Durant plus de 10 ans, des bulletins de santé tronqués ont été publiés. Finalement, le cancer du chef de l’État a été rendu public après sa première opération, en 1992. Il a dû en subir une deuxième en 1994. Preuve que la santé des présidents a toujours été un grand tabou, le livre du docteur Gubler, intitulé Le Grand Secret et publié en 1996, quelques jours après le décès de François Mitterrand, a été interdit pendant près de neuf ans, rappelle Le Monde.

Jacques Chirac, quant à lui, a tout bonnement refusé la publication de ses bulletins de santé, invoquant le respect de la vie privée, et arguant que ces bulletins n’avaient de toute façon pas empêché ses prédécesseurs de mentir, précise Le Monde. Il a d’ailleurs toujours nié vivement avoir des problèmes de santé, même le fait de porter un appareil auditif !

Mise en scène du corps et de la bonne santé

Et si le rôle de président de la République a évolué sur certains aspects, le corps et la santé n’en font pas partie. Les chefs de l’État français de ces dernières années “se vendent comme des surhommes à l’opinion, ils doivent paraître en forme, incarner la santé”, détaille le professeur de communication politique. Nicolas Sarkozy est par exemple le premier à s’être mis en scène en train de courir et de faire du vélo. François Hollande a entamé un régime pendant la campagne de 2012. Emmanuel Macron se bat pour être perçu comme un président “jeune, énergique, en mouvement”, poursuit-il. “La mise en scène du corps, de la forme, du sport, c’est devenu très important pour les présidents”, conclut le spécialiste.

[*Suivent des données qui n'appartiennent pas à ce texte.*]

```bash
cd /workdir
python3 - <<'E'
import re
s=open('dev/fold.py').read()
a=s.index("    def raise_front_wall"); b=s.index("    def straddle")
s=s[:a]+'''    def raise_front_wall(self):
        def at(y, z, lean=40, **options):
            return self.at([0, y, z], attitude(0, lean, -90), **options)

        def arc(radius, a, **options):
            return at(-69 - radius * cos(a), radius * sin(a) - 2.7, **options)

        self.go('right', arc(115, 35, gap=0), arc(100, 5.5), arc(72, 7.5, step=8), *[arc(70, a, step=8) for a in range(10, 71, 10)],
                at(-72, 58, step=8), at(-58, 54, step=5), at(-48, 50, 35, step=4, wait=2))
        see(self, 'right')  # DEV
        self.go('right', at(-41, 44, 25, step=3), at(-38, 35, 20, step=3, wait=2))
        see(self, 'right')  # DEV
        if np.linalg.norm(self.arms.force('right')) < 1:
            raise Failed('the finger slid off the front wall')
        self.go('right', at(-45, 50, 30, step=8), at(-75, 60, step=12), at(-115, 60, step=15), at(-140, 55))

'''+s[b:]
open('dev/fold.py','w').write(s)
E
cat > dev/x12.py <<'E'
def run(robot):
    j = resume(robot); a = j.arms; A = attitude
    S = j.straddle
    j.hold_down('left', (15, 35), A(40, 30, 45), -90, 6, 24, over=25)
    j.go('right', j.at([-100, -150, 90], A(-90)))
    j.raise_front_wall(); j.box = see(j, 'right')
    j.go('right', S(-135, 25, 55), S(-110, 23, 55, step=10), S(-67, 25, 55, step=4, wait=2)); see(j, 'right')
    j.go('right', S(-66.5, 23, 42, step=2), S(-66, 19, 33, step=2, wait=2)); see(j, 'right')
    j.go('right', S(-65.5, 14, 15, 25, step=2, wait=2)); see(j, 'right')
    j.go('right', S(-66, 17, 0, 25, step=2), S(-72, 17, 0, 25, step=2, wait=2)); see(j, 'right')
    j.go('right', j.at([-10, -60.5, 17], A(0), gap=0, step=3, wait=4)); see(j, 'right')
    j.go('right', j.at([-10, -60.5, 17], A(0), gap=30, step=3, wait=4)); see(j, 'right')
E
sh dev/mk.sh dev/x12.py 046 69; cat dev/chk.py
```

Ce qui explique notamment que Nicolas Sarkozy, dans la même veine que ses prédécesseurs, est parfois resté opaque sur le sujet de sa santé. Ce n’est qu’en janvier 2008, dans un livre portant sur son ex-femme, Cécilia Attias, qu’a été révélé une opération de la gorge pour traiter un abcès, qu’il a subie en octobre 2007. À l’époque, pour justifié le silence sur ce sujet, le conseiller du président, Henri Guaino, l’avait qualifié de “parfaitement anecdotique”, rappelle Libération.

Durant l’été 2009, il a été hospitalisé à la suite d’un malaise au cours d’un jogging. Pourtant, quelques jours avant, son bulletin de santé - une promesse de campagne ! - avait été publié, précisant que Nicolas Sarkozy avait réalisé des examens cardio-vasculaires et que les résultats étaient bons, précisait à l’époque le quotidien. La version officielle était celle du simple malaise vagal.

Si la santé des président reste toujours un secret bien gardée, “les Français attendent la vérité, la transparence”, commente Philippe Moreau-Chevrolet, professeur de communication politique. Reste à savoir s’ils seront entendus par Emmanuel Macron.